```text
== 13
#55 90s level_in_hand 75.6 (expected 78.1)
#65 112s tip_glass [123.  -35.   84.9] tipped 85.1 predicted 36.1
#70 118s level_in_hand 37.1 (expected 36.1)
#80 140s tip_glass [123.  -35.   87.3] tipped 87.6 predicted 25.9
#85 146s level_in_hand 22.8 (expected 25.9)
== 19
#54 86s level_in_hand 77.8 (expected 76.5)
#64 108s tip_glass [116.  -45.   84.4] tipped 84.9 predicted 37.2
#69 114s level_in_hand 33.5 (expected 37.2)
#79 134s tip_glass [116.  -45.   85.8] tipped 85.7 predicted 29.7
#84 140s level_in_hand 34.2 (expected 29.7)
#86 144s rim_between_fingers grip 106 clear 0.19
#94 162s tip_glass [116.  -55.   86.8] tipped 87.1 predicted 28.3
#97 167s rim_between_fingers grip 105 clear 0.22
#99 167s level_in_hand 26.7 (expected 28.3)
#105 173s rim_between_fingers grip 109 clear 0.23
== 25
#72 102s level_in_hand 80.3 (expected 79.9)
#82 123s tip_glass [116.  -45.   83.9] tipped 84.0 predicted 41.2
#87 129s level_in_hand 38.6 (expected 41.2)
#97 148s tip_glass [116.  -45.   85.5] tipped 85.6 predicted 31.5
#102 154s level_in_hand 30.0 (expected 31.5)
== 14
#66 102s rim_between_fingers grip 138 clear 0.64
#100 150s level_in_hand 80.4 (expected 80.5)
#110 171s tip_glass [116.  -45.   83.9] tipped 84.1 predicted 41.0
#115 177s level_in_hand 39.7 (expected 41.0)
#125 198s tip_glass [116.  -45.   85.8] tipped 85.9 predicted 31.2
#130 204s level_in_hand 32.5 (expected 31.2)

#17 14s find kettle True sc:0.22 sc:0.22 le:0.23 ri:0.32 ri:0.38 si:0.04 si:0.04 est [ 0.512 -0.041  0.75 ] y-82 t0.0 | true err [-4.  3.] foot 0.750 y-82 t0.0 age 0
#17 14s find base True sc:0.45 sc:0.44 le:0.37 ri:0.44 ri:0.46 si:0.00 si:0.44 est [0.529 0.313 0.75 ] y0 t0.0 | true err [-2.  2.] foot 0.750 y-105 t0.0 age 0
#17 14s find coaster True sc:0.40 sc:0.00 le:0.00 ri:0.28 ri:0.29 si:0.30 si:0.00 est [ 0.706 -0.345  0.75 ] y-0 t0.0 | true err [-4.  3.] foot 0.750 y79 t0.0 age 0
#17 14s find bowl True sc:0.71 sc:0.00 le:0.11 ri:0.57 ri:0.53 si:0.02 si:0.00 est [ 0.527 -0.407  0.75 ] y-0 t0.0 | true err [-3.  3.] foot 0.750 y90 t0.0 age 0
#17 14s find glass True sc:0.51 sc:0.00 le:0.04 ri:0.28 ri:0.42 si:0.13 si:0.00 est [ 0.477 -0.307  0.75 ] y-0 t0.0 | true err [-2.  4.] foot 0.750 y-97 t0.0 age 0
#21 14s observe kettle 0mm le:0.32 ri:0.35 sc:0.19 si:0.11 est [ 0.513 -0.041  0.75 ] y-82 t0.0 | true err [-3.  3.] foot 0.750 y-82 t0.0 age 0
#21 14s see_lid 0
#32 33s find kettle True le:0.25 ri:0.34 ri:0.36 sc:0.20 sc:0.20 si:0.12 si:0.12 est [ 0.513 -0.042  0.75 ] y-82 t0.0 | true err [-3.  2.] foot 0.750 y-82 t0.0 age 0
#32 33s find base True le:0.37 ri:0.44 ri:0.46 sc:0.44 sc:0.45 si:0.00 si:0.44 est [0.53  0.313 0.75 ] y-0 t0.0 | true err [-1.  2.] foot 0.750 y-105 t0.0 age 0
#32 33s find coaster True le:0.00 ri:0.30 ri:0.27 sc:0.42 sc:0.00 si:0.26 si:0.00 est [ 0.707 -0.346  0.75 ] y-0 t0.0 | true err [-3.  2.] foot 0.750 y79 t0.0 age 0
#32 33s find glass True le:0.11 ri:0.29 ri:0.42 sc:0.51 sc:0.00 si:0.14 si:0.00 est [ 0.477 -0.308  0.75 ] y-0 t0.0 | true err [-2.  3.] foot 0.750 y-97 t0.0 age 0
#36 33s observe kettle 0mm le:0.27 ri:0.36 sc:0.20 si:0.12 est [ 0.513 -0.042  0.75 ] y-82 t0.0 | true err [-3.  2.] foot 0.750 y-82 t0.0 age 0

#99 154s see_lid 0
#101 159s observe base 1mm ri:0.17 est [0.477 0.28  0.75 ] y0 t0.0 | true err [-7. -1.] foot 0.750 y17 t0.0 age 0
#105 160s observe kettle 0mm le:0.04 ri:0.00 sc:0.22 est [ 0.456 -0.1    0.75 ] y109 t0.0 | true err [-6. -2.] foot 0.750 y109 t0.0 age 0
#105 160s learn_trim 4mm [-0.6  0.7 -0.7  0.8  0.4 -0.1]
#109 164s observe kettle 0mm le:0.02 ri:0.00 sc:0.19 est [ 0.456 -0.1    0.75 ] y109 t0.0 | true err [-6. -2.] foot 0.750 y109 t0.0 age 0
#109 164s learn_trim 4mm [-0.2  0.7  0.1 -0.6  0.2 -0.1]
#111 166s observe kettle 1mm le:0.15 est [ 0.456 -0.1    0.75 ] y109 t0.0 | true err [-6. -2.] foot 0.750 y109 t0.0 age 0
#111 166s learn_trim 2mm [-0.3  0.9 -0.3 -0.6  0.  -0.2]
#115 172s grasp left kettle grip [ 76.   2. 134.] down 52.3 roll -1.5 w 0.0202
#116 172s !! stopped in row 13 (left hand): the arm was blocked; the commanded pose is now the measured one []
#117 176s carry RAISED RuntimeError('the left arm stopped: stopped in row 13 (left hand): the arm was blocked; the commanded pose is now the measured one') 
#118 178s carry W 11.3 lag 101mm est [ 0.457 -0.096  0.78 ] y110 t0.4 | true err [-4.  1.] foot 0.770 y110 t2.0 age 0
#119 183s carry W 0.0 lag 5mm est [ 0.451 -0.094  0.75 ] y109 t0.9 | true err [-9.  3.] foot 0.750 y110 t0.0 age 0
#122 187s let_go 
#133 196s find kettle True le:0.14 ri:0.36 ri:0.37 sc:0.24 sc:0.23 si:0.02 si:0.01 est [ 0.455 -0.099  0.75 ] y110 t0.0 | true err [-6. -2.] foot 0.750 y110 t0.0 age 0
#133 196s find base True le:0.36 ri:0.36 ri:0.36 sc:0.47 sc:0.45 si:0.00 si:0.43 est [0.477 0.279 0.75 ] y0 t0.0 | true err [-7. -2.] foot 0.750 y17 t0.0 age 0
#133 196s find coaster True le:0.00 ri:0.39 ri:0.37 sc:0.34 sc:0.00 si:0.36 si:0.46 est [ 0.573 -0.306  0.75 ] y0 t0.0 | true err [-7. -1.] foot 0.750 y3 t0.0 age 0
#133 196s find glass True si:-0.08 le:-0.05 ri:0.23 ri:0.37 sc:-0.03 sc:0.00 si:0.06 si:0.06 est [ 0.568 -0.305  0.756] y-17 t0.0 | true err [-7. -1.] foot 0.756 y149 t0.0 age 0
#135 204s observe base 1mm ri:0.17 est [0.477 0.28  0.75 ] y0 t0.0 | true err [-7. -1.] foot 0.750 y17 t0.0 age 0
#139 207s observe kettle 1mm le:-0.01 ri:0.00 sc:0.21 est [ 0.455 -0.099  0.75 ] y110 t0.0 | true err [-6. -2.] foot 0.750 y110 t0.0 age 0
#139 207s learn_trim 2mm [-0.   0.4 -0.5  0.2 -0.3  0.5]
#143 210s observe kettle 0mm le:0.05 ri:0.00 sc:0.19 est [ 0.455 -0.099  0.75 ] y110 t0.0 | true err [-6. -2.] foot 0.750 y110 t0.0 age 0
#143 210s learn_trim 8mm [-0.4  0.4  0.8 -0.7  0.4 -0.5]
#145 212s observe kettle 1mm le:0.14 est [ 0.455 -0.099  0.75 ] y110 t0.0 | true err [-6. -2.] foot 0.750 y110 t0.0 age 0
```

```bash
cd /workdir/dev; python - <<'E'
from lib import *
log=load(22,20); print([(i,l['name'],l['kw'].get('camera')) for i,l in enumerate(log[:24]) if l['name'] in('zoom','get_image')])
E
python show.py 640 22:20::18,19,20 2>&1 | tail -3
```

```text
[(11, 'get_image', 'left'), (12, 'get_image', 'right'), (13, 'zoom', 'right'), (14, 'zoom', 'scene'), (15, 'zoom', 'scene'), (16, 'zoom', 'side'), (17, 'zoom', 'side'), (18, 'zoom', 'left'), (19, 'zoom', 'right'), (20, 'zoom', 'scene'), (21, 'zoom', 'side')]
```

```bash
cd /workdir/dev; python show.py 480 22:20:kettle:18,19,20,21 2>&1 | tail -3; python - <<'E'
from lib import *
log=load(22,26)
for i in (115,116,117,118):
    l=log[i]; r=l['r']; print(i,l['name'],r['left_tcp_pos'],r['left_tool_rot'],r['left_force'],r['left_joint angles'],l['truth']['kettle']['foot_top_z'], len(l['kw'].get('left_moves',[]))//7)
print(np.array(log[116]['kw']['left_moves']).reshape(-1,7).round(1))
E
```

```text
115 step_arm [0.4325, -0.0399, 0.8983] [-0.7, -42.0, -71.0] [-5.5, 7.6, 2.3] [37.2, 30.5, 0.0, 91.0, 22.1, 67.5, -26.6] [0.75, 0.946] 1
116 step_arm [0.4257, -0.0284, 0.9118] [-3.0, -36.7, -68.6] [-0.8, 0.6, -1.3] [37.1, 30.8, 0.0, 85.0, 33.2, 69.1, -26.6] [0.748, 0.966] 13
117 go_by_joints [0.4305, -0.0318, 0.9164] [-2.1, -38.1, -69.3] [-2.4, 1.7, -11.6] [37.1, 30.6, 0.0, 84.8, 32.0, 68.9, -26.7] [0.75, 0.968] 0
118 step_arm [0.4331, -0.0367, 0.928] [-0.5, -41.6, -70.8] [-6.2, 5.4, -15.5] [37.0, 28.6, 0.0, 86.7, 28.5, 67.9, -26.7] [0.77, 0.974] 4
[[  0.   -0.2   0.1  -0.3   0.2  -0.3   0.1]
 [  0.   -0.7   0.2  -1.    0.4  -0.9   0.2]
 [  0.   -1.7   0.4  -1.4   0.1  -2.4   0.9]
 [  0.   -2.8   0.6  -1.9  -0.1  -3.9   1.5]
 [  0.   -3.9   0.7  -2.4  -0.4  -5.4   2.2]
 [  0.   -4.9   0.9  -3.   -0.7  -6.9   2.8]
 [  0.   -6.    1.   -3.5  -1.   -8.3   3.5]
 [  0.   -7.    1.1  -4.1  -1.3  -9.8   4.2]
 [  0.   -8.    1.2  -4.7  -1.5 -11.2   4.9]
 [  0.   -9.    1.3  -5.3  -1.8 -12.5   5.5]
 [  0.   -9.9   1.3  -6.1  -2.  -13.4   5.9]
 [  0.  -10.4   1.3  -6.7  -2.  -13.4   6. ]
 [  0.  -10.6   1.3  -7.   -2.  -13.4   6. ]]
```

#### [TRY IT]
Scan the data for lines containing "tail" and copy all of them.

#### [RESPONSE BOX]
python show.py 640 22:20::18,19,20 2>&1 | tail -3
cd /workdir/dev; python show.py 480 22:20:kettle:18,19,20,21 2>&1 | tail -3; python - <<'E'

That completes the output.